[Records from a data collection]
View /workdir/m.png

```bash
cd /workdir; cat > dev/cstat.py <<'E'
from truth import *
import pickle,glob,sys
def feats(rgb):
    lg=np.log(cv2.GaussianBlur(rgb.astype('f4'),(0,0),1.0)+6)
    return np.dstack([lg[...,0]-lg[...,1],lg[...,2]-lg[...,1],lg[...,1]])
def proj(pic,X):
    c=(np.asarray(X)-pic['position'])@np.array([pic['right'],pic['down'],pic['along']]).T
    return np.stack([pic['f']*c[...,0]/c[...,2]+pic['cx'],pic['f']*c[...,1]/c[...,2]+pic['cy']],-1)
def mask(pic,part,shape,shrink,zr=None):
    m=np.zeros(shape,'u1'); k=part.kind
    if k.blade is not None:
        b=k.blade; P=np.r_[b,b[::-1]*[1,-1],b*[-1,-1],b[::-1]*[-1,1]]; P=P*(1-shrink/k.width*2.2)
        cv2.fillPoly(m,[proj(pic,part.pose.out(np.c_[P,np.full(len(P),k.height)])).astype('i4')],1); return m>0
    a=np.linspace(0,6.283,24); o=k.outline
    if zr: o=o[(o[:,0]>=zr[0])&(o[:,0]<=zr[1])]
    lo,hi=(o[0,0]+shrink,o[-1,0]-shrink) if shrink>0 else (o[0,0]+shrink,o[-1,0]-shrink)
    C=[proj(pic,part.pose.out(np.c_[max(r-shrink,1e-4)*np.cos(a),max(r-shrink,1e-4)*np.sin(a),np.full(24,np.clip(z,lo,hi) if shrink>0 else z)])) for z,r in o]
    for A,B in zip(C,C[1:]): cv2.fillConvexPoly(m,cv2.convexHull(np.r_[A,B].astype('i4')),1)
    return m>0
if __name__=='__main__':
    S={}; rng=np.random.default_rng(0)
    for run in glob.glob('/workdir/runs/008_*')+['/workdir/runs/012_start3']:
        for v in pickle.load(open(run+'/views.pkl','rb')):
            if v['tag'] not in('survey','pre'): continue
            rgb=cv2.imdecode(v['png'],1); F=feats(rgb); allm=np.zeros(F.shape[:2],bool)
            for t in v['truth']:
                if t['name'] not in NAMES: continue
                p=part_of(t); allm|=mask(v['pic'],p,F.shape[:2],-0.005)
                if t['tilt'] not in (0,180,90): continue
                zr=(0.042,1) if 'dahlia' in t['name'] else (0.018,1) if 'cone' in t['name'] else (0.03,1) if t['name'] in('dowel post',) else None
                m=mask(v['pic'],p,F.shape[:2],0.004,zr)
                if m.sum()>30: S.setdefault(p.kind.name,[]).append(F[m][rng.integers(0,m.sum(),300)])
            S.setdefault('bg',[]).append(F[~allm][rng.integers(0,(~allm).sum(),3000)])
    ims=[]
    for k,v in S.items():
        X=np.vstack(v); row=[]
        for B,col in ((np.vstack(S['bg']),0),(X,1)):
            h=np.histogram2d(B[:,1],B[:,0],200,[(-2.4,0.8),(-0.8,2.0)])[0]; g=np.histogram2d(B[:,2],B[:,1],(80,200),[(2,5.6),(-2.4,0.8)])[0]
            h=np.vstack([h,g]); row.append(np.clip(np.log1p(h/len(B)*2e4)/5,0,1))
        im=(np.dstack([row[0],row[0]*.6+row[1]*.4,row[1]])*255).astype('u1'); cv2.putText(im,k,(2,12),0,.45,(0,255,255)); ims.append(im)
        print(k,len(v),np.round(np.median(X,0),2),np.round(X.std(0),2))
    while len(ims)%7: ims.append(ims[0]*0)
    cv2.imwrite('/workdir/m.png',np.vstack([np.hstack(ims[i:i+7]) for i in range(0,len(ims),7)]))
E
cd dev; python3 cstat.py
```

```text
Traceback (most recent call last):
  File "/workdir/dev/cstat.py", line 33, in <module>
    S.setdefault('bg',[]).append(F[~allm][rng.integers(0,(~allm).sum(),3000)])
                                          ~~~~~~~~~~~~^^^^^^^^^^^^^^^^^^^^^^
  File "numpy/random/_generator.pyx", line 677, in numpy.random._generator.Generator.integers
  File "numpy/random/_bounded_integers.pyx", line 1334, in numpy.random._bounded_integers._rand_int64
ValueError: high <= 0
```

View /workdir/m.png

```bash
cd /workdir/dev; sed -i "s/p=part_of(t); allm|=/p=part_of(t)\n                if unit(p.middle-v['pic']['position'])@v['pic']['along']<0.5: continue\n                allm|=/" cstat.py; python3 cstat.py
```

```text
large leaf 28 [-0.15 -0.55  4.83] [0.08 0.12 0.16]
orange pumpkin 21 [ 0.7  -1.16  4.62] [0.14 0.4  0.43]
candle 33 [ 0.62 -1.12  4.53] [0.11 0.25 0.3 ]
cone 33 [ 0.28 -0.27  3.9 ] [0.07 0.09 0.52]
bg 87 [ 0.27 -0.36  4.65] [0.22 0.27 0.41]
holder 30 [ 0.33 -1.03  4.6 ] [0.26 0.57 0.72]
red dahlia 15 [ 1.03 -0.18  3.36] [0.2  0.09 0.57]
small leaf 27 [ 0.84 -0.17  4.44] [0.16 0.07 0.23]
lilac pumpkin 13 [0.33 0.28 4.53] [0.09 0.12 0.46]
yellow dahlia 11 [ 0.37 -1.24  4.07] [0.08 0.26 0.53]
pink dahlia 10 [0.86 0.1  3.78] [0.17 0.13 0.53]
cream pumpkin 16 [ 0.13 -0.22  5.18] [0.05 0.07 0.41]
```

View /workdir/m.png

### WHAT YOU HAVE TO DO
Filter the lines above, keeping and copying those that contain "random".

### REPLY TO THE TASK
    S={}; rng=np.random.default_rng(0)
  File "numpy/random/_generator.pyx", line 677, in numpy.random._generator.Generator.integers
  File "numpy/random/_bounded_integers.pyx", line 1334, in numpy.random._bounded_integers._rand_int64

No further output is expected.